Narrou muitas coisas do Brasil. Era um francês de cabelos brancos e creio que teria quase setenta anos. Conhecia o Brasil .

- Vivi lá quase vinte anos - disse êle - Que país! Que mulheres! Não há nada no mundo comparável à carioca.

- Carioca? O que quer dizer isso?

- Ora, carioca .. carioca é quem nasce no Rio de Janeiro. Será que existe alguém que não saiba o que é carioca? Incrível!

Sentou numa cadeira de balanço e começou a narrar sua história, como se fosse um Papai Noel sem fantasia.

- Voltei para Paris depois da guerra. Tinha uma pequena herança. Já sou velho.. não volto mais para lá. Você verá, meu filho. O ambiente, o clima, as pessoaras serão para você, no início, como o cigarro para quem nunca fumou: começa dando tonteira, tosse, falta de ar .. mas depois tudo se transforma. Será um prazer constante. Você vai adorar tudo. Mas é preciso que siga o meu conselho: prepara-se para aprender, desde já, duas línguas.

- Duas?

- Sim. O Português, que é o idioma que se fala no Brasil. E depois.. o código secreto.

- Código?

- Sim, código. Se não o conhecer, está perdido. É uma coisa que liquida com os nervos e pode até acabar com a vida dos forasteiros. É falado também em português, mas tem outro sentido. Precisa ser reinterpretado. E outra coisa - o código secreto é diferente de pessoa para pessoa, não tem "tradução" geral. E agora você já sabe. Para ser feliz no Brasil, siga três conselhos: primeiro aprenda o português; segundo, tente familiarizar-se com as diversas manifestações do código secreto e, terceiro, procure analisar o código de cada indivíduo com quem entrar em contato. Decifrando esta língua secreta você saberá exatamente como agir e, quem sabe, talvez possa até mesmo aprender, devagar, a falar as duas línguas.

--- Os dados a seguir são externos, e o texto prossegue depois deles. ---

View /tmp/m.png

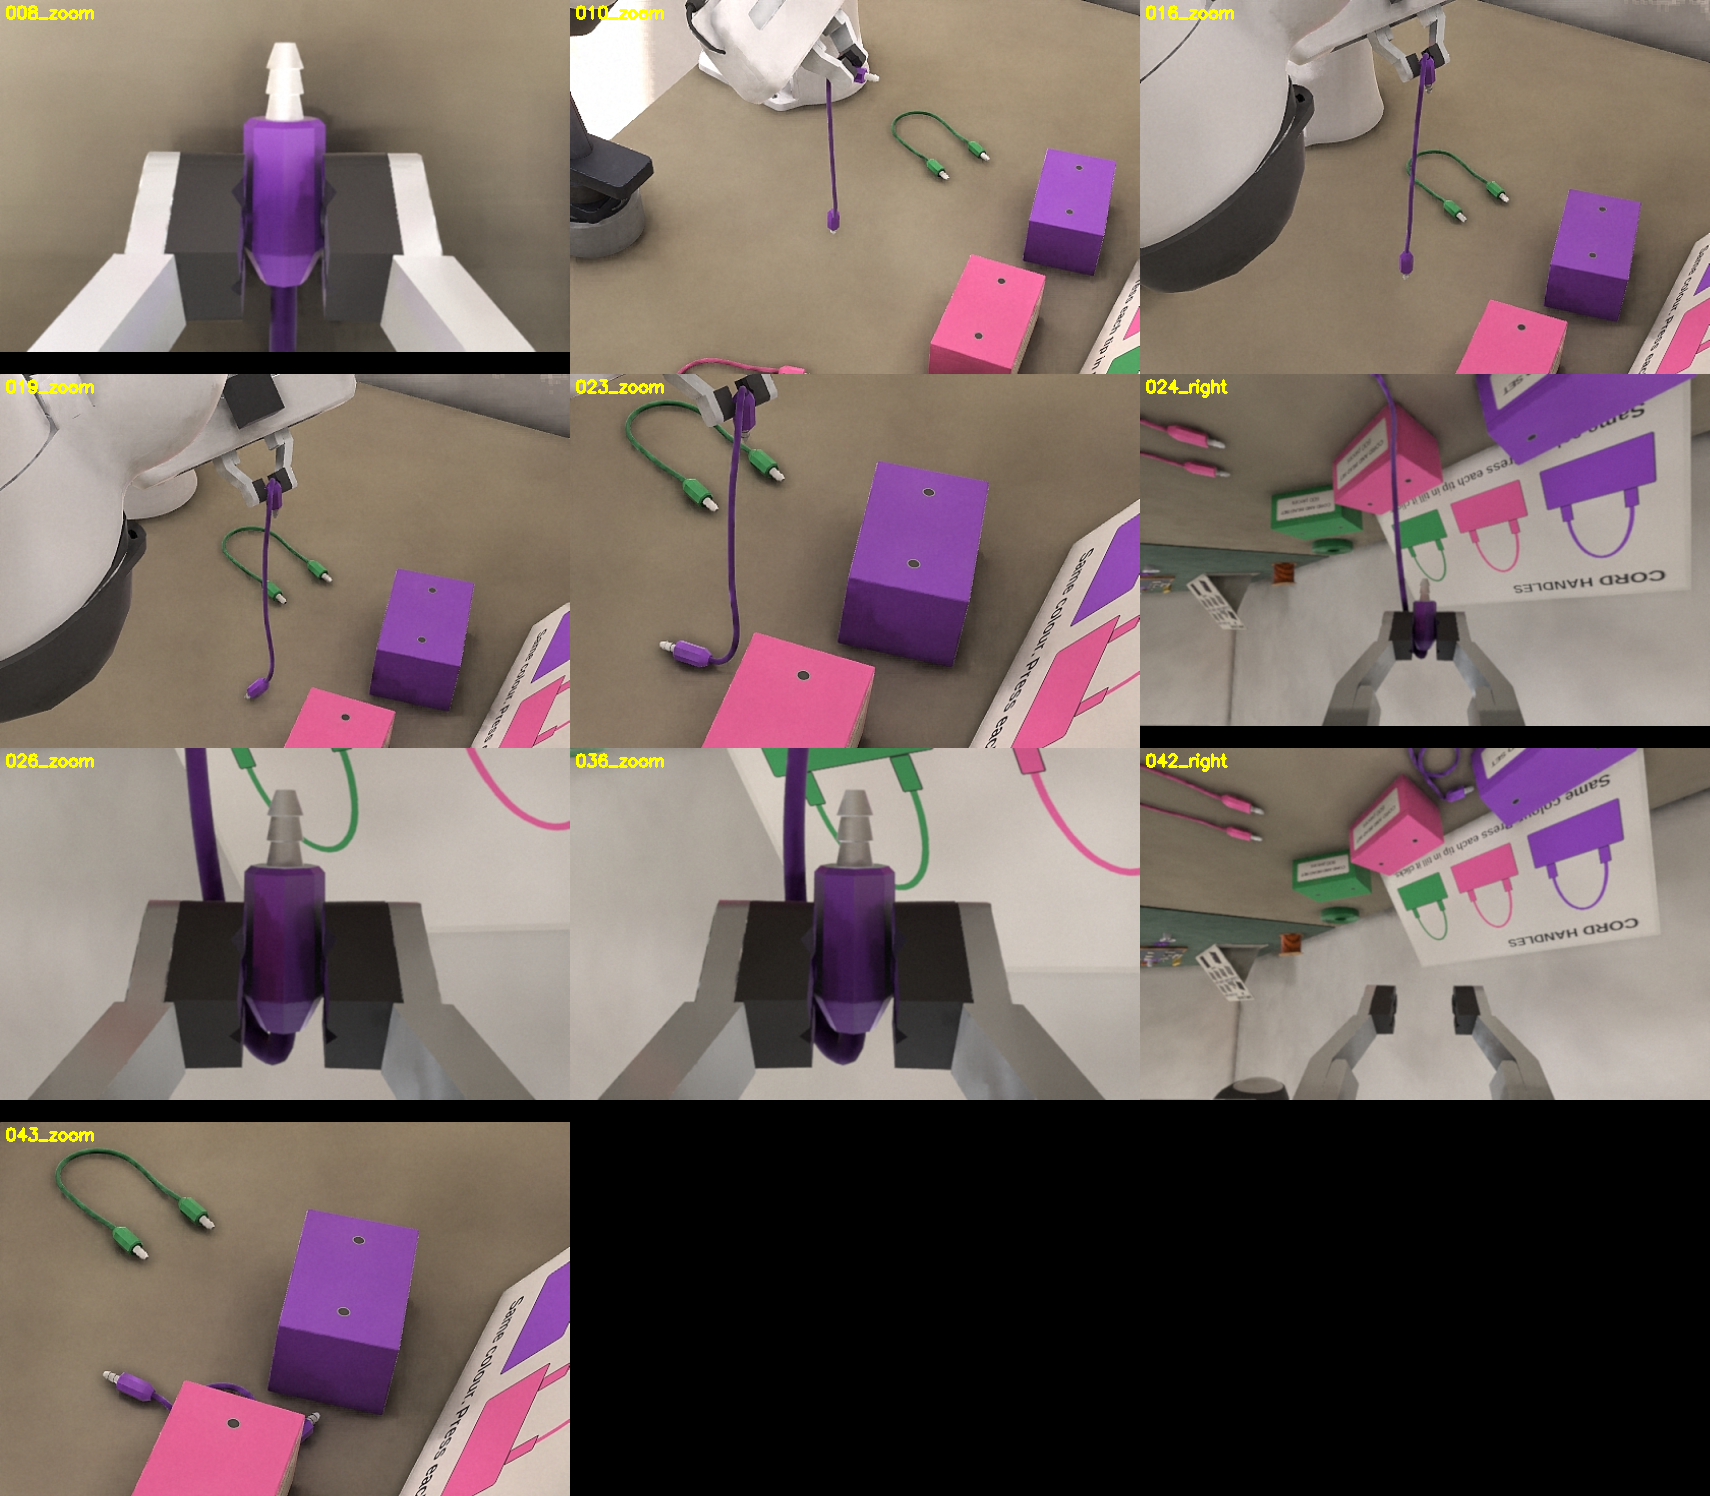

Pensei logo que o velho já não devia regular muito bem. Estava cheio de idéias fixas, meio malucas. Eu só queria o meu atestado para ir embora.

M. André.. Dr. André (hoje já morto), peço que me perdoe o julgamento. Você não era louco, não: suas bobagens sobre a segunda língua, o código secreto, essas suas idéias "loucas" não eram maluquices. Você, Dr. André, médico aposentado, fornecedor de atestados, ex-brasileiro, estava certo, absolutamente certo, muito certo mesmo.

E, naquela mesma manhã, ali no consultório ao lado do consulado, o Dr. André me deu o primeiro exemplo desse código que eu mais tarde viria a conhecer.

- Sei que está com pressa, meu filho. Louco para embarcar. mas antes de ir, deixe-me dar um exemplo desse código. Vamos supor que você tenha negócios com um tal de Pereira, que lhe deve mil cruzeiros. Então, num determinado dia marcam um encontro para as dez e meia, na cidade. Você chega na hora. Entra no escritório do Pereira e é avisado pela secretária de que, infelizmente, ele viajou para São Paulo. Não é bem uma mentira, mas apenas uma indicação de que ele não tem dinheiro para liquidar a dívida. Embora sabendo disso, finja acreditar, agradeça a informação e vá embora. Alguns dias depois, por acaso, você o encontra na rua. Não, não diga que não percebeu a manobra. Ao contrário, peça desculpas. "Lamentavelmente, não cheguei na hora que o senhor marcou ... e como teve que viajar .." Agora vocês dois estão falando em código. Ele então responde: "Sim, esperei até onze e meia, mas precisei sair". "É... desculpe, atrasei-me por causa da condução". Agora, é oportuno arriscar a falar no dinheiro: "Quando quer que eu vá apanhar esses mil cruzeiros?"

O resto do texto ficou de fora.